Только одна ночь - страница 13

стр.

Он заметно оживился, когда начальник связи включил мощную радиостанцию: из динамиков в зал ворвалась миогоголосица радиопереговоров и команд.

— «Севан»! Я — Триста двадцать пятый. Вас понял!

— Я — «Груша»! Сороковые — вам высота пятьсот! Цель у водного рубежа! Поиск автономно!

— Я — Пять ноль шесть. Остаток восемьсот! Буду садиться на «Туземце».

— Добро! Садитесь с ходу.

— Я — «Днепр». Всем «маленьким» в квадрате сорок один семь четыре покинуть зону. Начинают работать ЗУРы!

— Атакую группой!

— Пять ноль шесть. Я — «Туземец». Сообщи остаток.

— Я — Пять ноль шесть. Остаток восемь.

— «Большой», не крутись! Пленка нужна!

— Я — «Туземец». Переходи на снижение, оборотики убавь.

— Атаку закончил! Ухожу с набором!

«Вовремя подняли резерв перехватчиков. Теперь уж наверняка», — удовлетворенно подумал Скорняков. Из всего половодья слов и цифр незаметно выбрал для себя Пятьсот шестого и слушал только его. Пятьсот шестой шел с малым остатком горючего, запаса топлива для посадки в установленном районе базирования не хватало, поэтому он решил садиться на ближайшем аэродроме. «Проморгал, — мысленно упрекнул Скорняков летчика. — Где же это он сжег горючее? Наверное, долго мчался на форсаже, своевременно не запросил у командного пункта разрешения на выключение форсированного режима. Наверняка кто-то из молодых. Нет еще нужной выдержки, зрелости, потому и сжег горючее раньше времени. Теперь с топливомера глаз не спускает. В силу вступил закон подлости. А в эфире — рабочий гвалт. Забывать стали старый авиационный обычай: в воздухе ЧП — всем, кроме терпящего бедствие, молчать».

Скорняков поднялся, направился в «летный» угол, к полковнику Седых, и тут же услышал по громкоговорящей связи его тревожный голос:

— Внимание на КП! В квадрате сорок шесть — семьдесят четыре самолет терпит бедствие! Работать только на прием!

За Скорняковым в «летный» угол направился и Лисицын. Тут же упрекнул полковника:

— Что я вам говорил, товарищ Седых! Кто был прав? «Посадить на другие аэродромы». «Летчики подготовлены»! Вот вам и подготовлены! Разве можно было поднимать истребители в таких метеоусловиях?! Ночью! Когда в воздухе самолетов больше, чем звезд! Ребячество! — И подумал: «Седых отличиться захотел, наверняка потом скажет: «Авиация действовала в условиях, максимально приближенных к боевым. Риск оправдан».

Седых будто не слышал раздраженного Лисицына и продолжал делать свое дело, вполголоса переговариваясь го со Смольниковым, то с Прилепским; он видел, что рядом стоят Скорняков и Лисицын, но спокойно продолжал помогать терпящему бедствие летчику, управлял самолетами, находящимися в воздухе.
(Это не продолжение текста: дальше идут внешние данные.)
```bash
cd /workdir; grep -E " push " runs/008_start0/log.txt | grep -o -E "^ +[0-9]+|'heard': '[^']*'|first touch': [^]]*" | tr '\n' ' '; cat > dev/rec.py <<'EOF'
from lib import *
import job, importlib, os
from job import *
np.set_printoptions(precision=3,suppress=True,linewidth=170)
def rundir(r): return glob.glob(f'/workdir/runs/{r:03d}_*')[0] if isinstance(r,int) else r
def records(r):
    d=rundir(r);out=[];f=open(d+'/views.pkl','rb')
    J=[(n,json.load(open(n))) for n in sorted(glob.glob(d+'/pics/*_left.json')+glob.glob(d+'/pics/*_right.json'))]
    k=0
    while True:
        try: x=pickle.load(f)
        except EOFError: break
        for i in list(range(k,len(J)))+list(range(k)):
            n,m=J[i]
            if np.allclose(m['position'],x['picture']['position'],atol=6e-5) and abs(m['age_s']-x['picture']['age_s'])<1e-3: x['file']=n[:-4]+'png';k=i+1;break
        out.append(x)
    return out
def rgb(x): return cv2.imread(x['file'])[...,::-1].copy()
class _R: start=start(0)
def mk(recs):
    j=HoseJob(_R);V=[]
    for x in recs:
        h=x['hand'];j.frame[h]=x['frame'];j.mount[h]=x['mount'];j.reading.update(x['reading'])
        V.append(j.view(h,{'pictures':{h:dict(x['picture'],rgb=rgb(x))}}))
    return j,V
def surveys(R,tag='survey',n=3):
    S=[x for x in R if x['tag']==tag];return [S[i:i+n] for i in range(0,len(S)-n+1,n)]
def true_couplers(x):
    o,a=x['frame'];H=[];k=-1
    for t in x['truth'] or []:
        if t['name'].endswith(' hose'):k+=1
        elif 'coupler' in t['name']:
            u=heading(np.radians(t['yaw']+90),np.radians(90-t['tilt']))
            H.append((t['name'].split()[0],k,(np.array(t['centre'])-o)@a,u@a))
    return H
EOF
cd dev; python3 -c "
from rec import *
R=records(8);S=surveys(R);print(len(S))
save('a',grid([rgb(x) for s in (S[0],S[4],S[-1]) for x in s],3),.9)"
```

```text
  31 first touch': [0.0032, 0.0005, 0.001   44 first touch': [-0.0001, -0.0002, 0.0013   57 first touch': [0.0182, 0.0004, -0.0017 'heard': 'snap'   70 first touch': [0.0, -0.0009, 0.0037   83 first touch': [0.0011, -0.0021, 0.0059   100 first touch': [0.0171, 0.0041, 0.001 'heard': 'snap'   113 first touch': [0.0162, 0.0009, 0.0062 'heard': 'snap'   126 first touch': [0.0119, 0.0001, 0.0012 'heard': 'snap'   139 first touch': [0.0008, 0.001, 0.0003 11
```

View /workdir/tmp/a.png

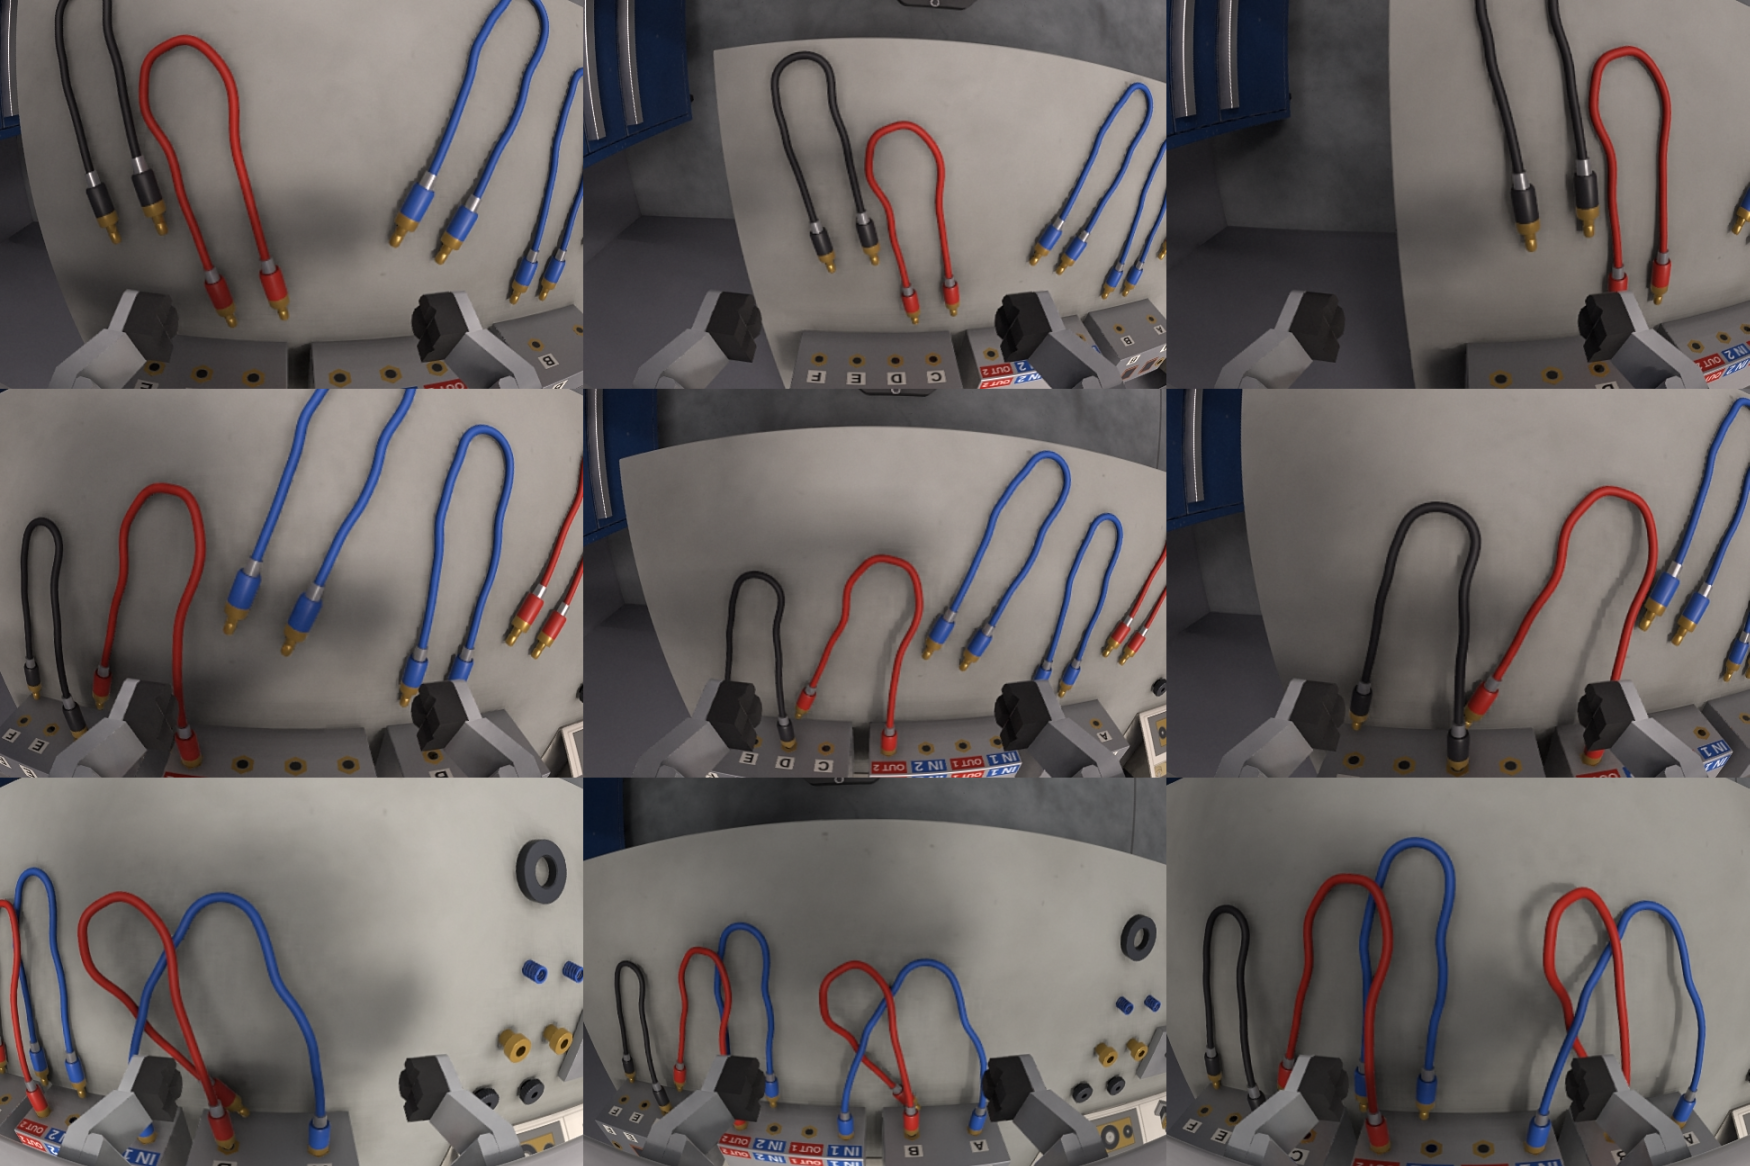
«Может, и прав Лисицын, — подумал Скорняков, заметив, что Седых трудится в поте лица. — Управлять авиацией при такой массе самолетов стало невозможно. И эта проблема требует автоматизации. Разве могут Седых или Прилепский держать в голове все необходимые данные». Он посмотрел на Прилепского: тот сжимал левой рукой микрофон, правой делал записи, не отводя взгляда от экранов и табло. Лицо покрылось испариной, щеки ввалились. Работает на форсаже, у самого предела человеческих возможностей. А тот же Седых… Отвечает за всю авиацию, беспрерывно принимает решения, помогает командирам. Как и у Прилепского, микрофон — у рта, правым плечом прижимает к уху телефонную трубку, левой рукой переключает табло «Сапфира»… А тут еще Пятьсот шестой растерялся. Обстановочка…

— Передайте на капэ, — Скорняков резко повернулся к штурману полковнику Смольникову, — пусть прекратят галдеж! В эфир выходит только Пятьсот шестой и руководитель полетов! И еще дайте команду о готовности «божьей службы».

Сидевший рядом с Прилепским и Смольниковым офицер связи удивленно посмотрел на них и тихо спросил:

— Что это за «божья служба»?

Смольников улыбнулся уголками рта:

— Так летчики называют службу спасения экипажей, терпящих бедствие. Это — специально подготовленные вертолетчики.

Смольников был высокого роста, в тщательно отутюженном кителе, плотно облегавшем его по-юношески узкий торс, и выглядел моложе всех находившихся в зале, но Скорняков обратился именно к нему, потому что Смольников дело свое знал отменно, мог за несколько секунд выйти на связь с любым летчиком или штурманом наведения.